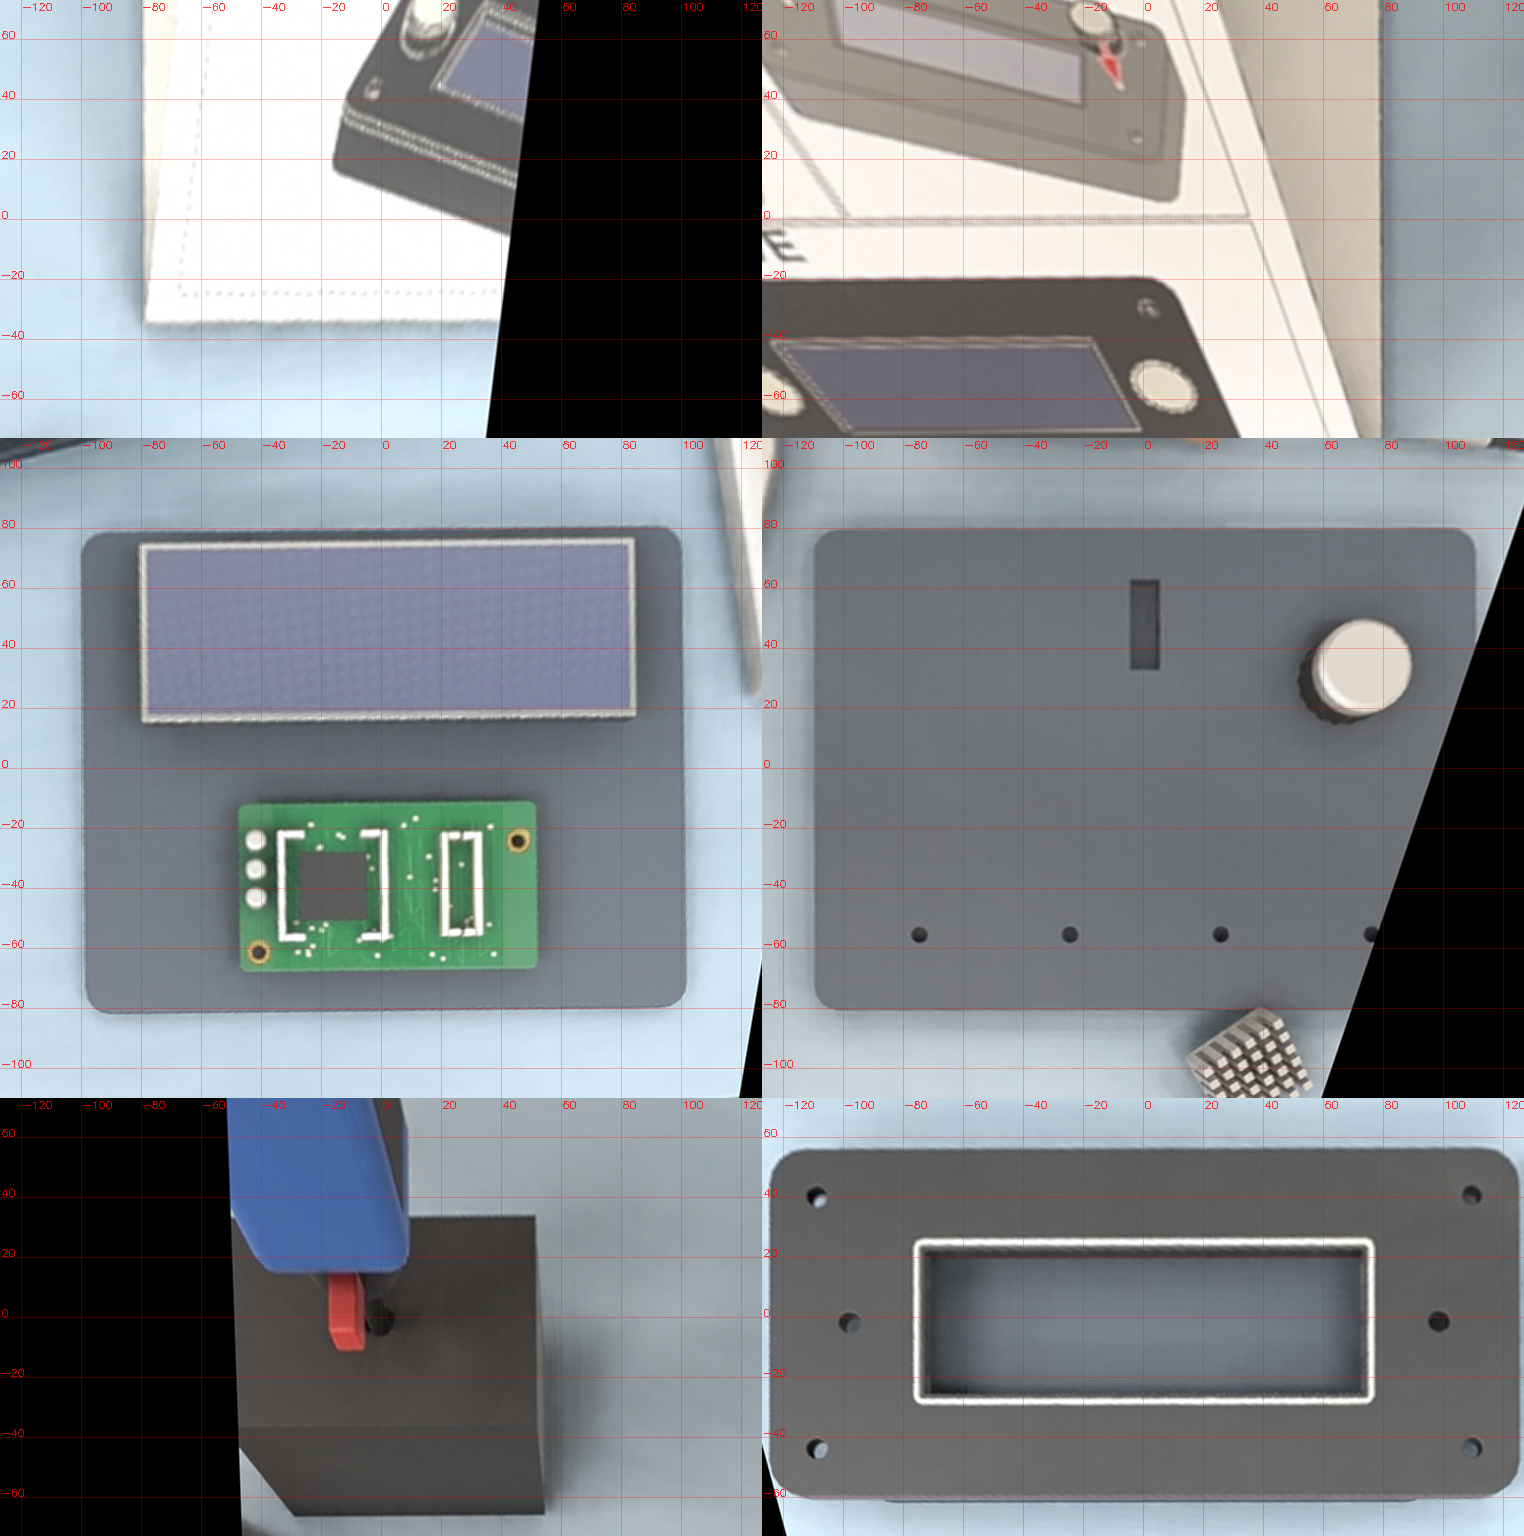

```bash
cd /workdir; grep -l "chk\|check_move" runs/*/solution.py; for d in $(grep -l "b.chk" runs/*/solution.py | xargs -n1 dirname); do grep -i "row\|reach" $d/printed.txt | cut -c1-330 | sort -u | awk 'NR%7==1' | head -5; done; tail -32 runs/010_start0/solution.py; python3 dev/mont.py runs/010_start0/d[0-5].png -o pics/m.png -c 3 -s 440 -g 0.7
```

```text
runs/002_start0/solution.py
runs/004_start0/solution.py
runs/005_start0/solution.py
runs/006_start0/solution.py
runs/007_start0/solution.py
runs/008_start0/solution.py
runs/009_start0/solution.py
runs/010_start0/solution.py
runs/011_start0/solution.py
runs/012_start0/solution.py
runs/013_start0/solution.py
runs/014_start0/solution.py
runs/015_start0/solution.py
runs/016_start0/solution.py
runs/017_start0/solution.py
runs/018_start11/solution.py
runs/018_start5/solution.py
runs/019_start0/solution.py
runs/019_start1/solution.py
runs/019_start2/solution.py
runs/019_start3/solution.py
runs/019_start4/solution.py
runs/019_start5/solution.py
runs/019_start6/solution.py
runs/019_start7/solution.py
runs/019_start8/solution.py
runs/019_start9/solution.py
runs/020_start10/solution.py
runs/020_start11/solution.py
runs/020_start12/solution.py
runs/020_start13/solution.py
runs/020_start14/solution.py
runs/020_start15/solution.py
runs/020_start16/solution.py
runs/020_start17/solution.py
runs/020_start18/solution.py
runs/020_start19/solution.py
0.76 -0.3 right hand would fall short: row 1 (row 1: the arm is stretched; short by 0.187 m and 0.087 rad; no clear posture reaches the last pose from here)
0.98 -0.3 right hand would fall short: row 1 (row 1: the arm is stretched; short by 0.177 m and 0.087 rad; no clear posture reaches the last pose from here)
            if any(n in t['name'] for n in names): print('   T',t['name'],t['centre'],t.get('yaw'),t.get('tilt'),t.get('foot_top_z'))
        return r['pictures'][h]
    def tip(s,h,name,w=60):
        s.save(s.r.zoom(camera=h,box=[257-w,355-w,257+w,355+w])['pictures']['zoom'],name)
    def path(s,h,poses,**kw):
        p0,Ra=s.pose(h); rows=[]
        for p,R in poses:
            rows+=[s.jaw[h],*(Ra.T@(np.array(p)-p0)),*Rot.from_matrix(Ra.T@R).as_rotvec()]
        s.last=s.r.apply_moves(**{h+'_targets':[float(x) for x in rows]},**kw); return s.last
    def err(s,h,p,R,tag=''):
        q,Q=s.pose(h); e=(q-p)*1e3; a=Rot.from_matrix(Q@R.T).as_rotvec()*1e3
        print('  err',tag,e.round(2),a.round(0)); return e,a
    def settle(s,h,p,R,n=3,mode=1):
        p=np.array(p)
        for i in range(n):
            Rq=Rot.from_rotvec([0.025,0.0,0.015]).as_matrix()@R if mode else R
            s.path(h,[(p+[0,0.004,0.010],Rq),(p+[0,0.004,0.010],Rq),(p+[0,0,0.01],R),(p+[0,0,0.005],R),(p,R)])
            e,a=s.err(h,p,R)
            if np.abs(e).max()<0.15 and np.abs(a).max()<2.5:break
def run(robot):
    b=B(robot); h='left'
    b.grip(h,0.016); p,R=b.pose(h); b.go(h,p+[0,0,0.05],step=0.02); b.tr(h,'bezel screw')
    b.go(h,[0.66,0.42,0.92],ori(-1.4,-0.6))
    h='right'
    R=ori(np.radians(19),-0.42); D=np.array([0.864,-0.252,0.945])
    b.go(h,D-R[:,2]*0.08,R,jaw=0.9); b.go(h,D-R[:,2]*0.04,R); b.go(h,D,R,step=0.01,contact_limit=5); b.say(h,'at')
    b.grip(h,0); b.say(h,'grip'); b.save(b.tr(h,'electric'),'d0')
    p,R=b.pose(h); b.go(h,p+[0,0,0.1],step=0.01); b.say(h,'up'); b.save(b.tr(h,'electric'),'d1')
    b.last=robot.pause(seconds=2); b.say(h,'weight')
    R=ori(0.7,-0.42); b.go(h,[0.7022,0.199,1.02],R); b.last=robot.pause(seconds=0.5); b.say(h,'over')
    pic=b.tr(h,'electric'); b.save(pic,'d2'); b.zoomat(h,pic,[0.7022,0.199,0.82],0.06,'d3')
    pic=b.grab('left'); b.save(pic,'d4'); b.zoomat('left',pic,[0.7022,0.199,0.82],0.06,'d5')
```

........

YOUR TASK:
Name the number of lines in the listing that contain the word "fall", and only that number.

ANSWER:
2